I immediately headed over to PetraSolar.com and found this PR blurp about their utility pole solar panels:

Petra Solar’s shovel-ready systems are operating on streetlight and utility poles in the field and provide unsurpassed value for utilities. The system mounts directly on utility poles and connects to the grid secondary at the pole. The unique mounting system produces a rapid and safe installation.
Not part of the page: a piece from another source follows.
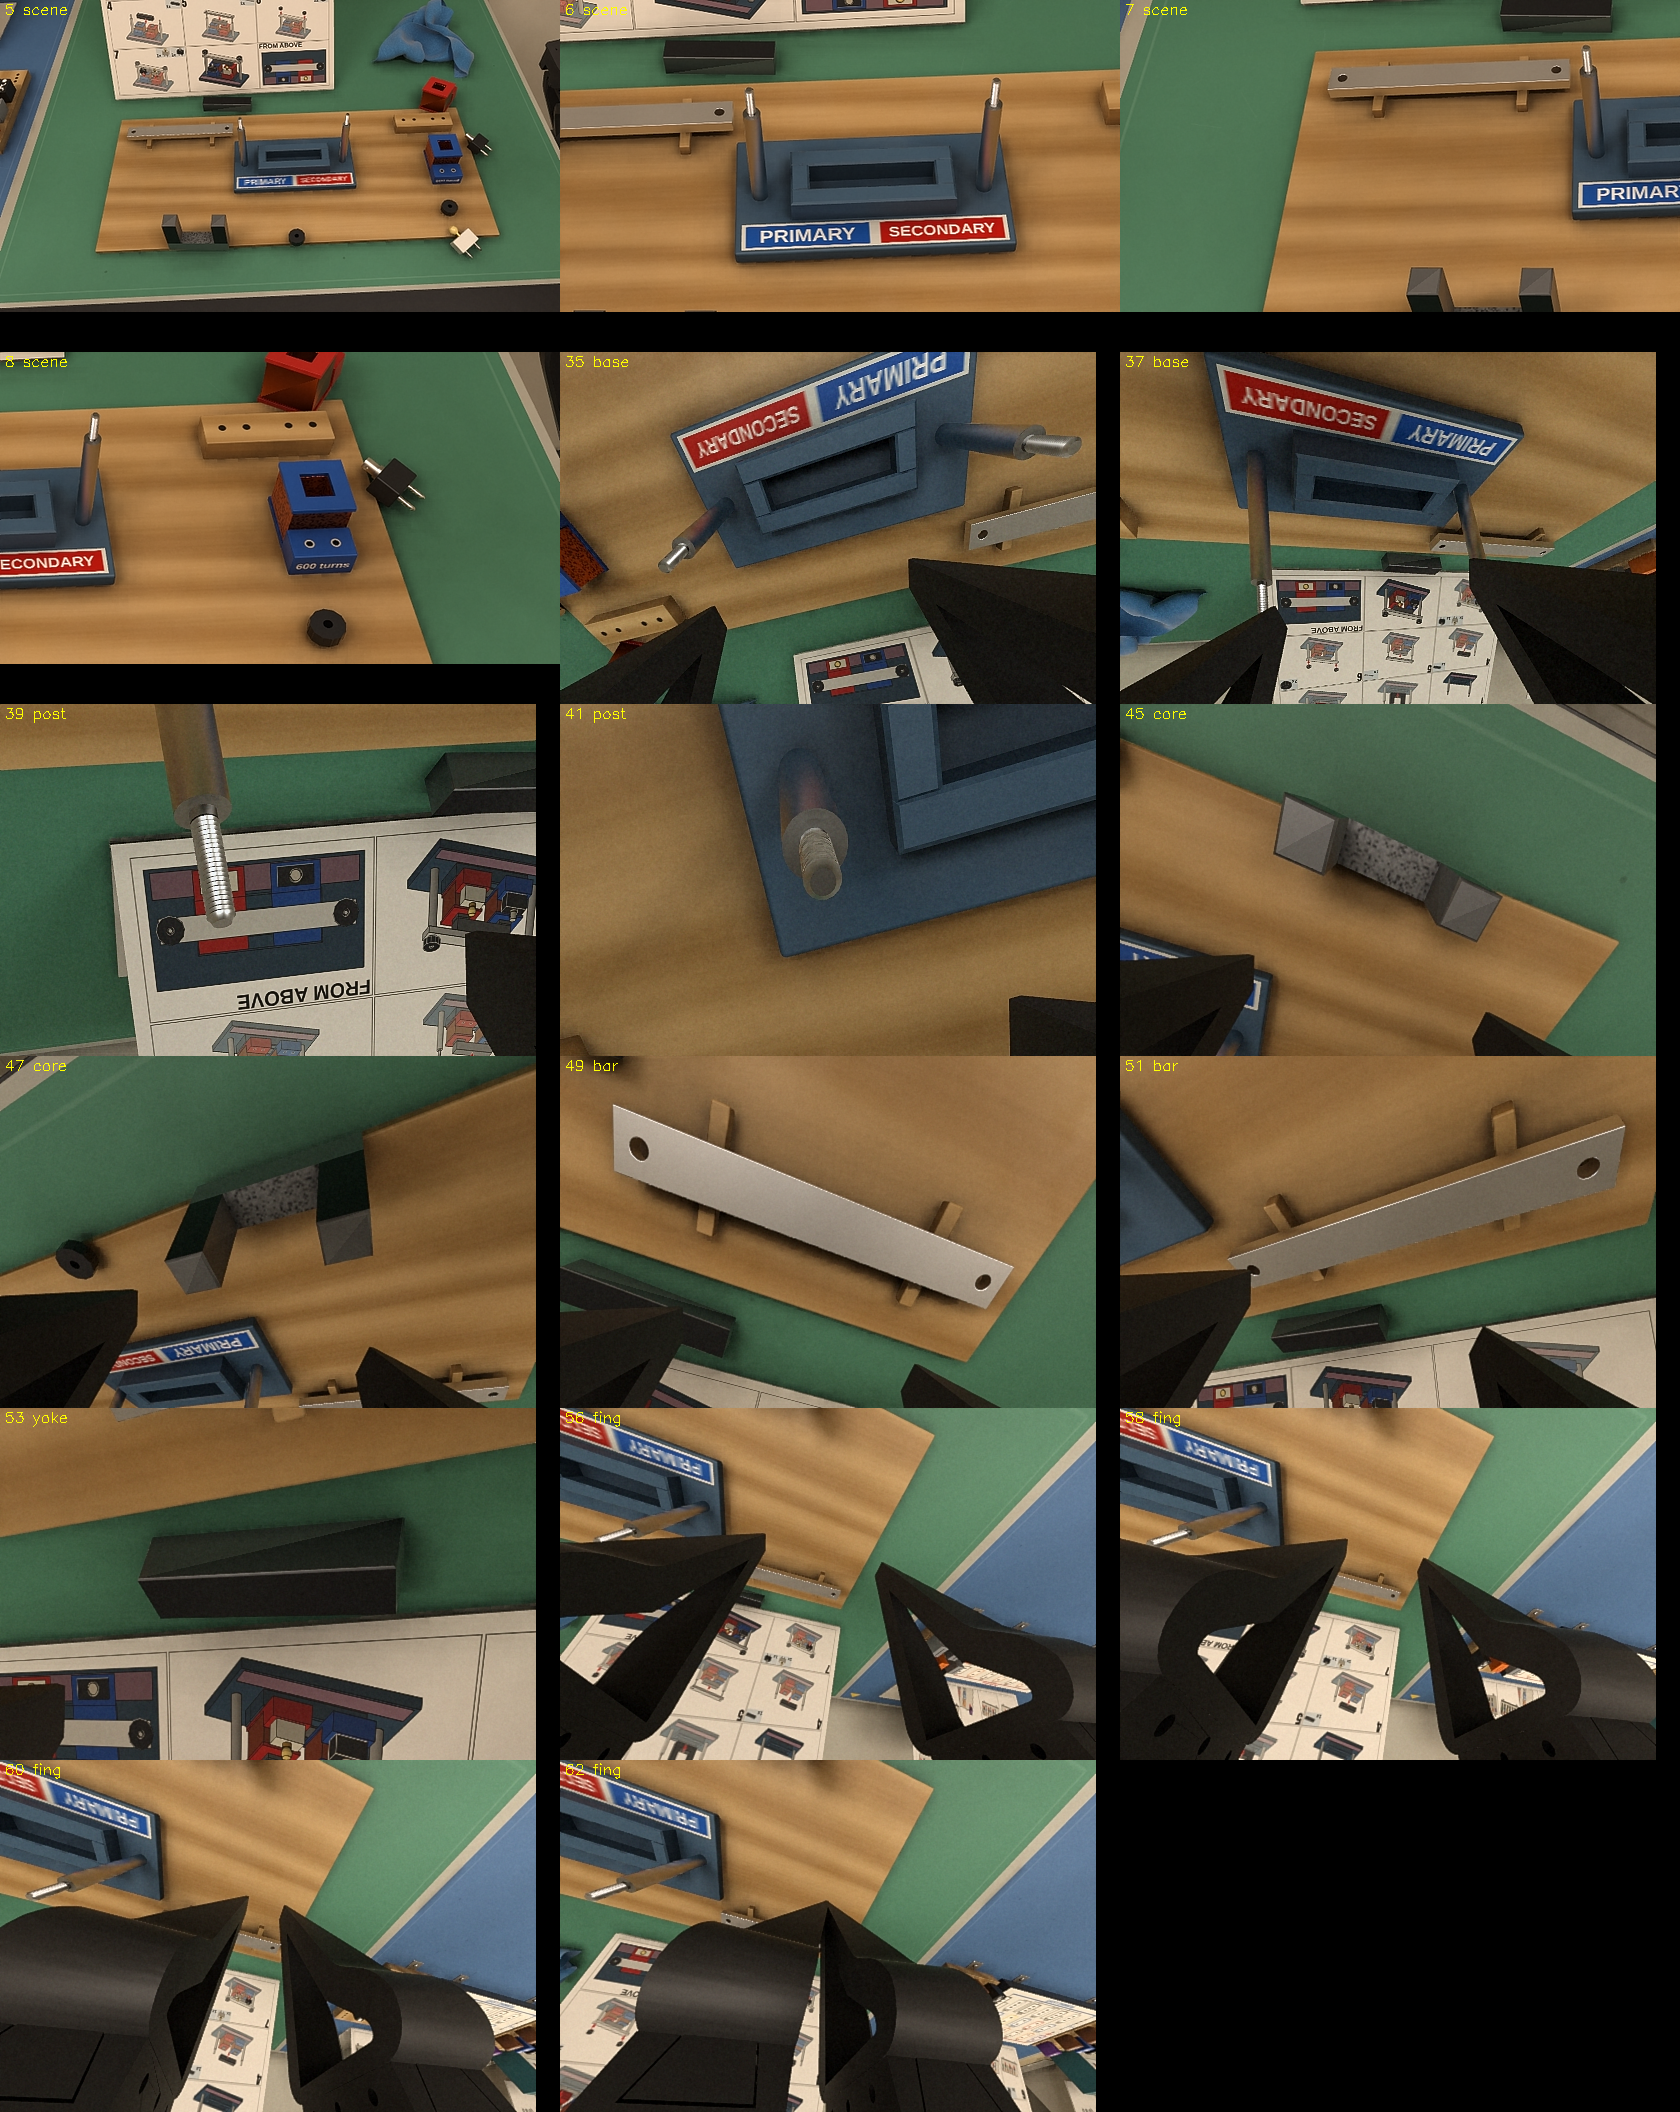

The price of a SunWave™ is comparable to traditional PV technology, yet a SunWave™ solution provides a measurably better return when installed behind the fence.

The Petra panels are also dotting the utility poles around the local ball field.

It is incredibly gratifying to see this smart energy use by Jersey City.  Why not harness the power of the sun for free and either add juice to the electric grid or to individually power up streetlights and local area lighting?

I’m not sure why Jersey City is on such a green energy power kick as of late — we’re pretty rough and tumble and blue-collar meat-and-potatoes around here — but it is great to see smart money finally being spent on keen, money-saving things.

Now we just need the city to somehow find a way to sponsor healthy eating choices beyond the periodic farmer’s market.  Let’s get some healthy restaurant choices on every street corner so we can all live a longer and more prescient life while we want and wonder at the solar panels around us powering our lights and compacting the trash.

8 Comments

  1. Sounds like Jersey City is making the best of a bad situation — the necessity of the poles — and using it to their advantage — through beautiful green energy! A real winner.

  2. What an excellent idea …………..what I would also like to see developed is small wind turbines on each pole and on all pylons feeding back wind energ into the grids – I did discuss this once with someone who ought to know and was told that it was not possible.

    1. I love your idea, Nicola. I wonder, though, if the reason the wind turbines wouldn’t work is because they’d have to be too large to fit atop a pole and the risk of being decapitated by a falling blade would be too high a price to risk? I know the giant windmills on the wind farms have massively large blades.

      In the week since I wrote that article we’ve noticed about 30 more Petra Solar panels on the utility poles all around our neighborhood. It’s pretty neat to see this greening progress happen right before our eyes.

  3. There are a generation of covered wind turbines which look very much like the engines from an aircraft – ie they are enclosed – it could well be that they are not efficient enough compared to the standard design to be viable. I feel we should be able to make a design that would work in this way – using already existing infrstrucure – maybe a nest of smaller turbines instead of one large one.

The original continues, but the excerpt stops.